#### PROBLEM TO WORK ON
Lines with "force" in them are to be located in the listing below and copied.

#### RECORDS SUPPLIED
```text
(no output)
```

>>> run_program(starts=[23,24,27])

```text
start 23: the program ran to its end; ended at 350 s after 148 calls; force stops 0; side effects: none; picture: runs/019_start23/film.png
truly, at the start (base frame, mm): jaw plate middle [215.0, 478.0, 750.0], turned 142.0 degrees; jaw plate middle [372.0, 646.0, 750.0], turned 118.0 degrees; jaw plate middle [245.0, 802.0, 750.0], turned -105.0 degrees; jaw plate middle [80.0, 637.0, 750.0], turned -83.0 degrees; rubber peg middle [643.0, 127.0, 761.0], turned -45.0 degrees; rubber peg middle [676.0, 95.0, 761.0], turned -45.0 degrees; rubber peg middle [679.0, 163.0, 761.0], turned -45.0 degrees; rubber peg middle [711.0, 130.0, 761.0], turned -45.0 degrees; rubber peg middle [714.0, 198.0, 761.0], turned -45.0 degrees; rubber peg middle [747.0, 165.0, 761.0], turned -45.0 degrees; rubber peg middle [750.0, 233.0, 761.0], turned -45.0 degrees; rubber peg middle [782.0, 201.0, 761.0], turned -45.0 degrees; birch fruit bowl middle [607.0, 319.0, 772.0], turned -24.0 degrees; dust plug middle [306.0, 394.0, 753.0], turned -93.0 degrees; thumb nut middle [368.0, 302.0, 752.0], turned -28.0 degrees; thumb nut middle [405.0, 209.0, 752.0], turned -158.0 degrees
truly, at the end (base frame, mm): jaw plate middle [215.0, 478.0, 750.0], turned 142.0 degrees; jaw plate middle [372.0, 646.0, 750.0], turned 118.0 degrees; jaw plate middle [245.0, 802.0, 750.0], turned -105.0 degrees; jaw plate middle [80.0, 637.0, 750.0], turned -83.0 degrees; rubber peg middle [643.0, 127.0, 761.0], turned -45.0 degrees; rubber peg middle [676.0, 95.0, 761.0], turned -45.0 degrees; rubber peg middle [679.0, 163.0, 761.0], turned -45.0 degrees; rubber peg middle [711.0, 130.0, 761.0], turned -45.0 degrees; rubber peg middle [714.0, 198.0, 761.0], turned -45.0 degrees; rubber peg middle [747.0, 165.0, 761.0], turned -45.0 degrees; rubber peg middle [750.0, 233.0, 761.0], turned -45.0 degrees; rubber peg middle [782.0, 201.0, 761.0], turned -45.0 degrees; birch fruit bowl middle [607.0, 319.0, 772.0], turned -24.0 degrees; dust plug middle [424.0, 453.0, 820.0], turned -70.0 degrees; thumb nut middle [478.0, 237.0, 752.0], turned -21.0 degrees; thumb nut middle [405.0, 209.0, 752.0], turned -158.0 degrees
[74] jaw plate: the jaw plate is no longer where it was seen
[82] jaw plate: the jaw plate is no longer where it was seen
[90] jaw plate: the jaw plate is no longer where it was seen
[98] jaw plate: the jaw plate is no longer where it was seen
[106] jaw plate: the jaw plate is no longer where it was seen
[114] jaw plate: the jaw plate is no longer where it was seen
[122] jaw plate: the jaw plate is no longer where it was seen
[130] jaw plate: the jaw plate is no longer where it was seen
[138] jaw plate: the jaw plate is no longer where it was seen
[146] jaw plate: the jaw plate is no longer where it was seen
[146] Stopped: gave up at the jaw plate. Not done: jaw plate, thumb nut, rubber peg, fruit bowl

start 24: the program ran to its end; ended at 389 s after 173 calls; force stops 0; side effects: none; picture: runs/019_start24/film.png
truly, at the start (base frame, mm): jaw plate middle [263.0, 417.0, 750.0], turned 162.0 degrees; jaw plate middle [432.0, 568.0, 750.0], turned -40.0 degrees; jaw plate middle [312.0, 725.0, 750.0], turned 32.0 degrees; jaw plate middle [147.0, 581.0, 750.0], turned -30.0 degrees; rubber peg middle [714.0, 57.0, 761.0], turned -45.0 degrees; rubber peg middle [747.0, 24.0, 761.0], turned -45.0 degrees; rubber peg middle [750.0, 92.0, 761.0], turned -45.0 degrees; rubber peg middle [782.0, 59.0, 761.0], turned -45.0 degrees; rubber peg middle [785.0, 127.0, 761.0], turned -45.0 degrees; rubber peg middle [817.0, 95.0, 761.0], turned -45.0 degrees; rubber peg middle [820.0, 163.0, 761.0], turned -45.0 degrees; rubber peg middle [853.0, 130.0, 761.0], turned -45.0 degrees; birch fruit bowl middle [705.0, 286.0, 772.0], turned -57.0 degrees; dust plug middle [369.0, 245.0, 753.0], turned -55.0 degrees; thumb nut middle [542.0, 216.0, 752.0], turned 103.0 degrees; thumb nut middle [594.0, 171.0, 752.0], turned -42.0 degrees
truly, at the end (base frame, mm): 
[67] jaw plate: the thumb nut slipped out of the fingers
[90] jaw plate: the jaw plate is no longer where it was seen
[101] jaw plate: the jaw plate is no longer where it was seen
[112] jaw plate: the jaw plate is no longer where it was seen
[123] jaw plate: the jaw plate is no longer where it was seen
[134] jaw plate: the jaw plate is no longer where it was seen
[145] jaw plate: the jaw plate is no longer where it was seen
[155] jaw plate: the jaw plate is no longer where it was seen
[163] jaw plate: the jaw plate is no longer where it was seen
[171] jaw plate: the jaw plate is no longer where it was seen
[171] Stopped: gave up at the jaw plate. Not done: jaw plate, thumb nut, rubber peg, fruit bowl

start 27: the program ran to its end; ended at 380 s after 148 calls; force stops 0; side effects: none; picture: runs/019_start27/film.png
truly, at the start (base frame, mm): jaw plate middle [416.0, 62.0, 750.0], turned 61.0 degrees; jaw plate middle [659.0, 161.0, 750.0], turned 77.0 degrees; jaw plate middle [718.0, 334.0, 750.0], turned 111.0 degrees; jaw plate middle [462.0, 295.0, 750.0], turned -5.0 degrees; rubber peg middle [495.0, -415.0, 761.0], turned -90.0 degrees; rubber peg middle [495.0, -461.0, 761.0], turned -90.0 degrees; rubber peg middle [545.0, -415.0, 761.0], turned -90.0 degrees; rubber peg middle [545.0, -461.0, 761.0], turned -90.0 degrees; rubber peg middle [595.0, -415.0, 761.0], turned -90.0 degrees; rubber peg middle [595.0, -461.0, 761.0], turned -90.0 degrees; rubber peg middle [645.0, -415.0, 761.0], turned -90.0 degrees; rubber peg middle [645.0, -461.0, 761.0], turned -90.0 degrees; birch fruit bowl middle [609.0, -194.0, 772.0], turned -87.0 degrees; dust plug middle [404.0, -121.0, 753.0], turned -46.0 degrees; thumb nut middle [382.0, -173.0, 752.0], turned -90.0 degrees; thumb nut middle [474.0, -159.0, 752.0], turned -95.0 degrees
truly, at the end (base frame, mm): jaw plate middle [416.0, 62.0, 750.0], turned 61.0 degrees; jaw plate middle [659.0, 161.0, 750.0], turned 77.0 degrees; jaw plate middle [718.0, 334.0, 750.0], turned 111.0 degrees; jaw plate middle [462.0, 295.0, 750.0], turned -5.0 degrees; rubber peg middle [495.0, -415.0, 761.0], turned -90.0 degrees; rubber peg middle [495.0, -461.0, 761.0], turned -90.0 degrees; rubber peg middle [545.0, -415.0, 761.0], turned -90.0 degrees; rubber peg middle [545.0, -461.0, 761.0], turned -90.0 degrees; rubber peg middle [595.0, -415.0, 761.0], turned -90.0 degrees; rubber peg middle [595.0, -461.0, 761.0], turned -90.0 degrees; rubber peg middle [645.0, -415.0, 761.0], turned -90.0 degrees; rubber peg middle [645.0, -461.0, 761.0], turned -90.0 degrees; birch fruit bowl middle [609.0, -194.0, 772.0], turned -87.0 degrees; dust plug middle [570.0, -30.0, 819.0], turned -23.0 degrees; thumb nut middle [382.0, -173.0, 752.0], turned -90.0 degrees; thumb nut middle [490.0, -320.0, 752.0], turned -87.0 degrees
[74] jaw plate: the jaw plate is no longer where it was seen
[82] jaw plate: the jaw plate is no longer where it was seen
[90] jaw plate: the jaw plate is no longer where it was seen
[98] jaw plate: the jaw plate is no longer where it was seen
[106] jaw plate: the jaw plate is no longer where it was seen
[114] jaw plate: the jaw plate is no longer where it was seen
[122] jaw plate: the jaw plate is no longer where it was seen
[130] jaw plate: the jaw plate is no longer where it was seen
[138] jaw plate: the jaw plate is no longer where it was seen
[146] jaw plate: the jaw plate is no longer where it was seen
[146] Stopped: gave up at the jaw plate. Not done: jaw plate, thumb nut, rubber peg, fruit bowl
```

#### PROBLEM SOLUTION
start 23: the program ran to its end; ended at 350 s after 148 calls; force stops 0; side effects: none; picture: runs/019_start23/film.png
start 24: the program ran to its end; ended at 389 s after 173 calls; force stops 0; side effects: none; picture: runs/019_start24/film.png
start 27: the program ran to its end; ended at 380 s after 148 calls; force stops 0; side effects: none; picture: runs/019_start27/film.png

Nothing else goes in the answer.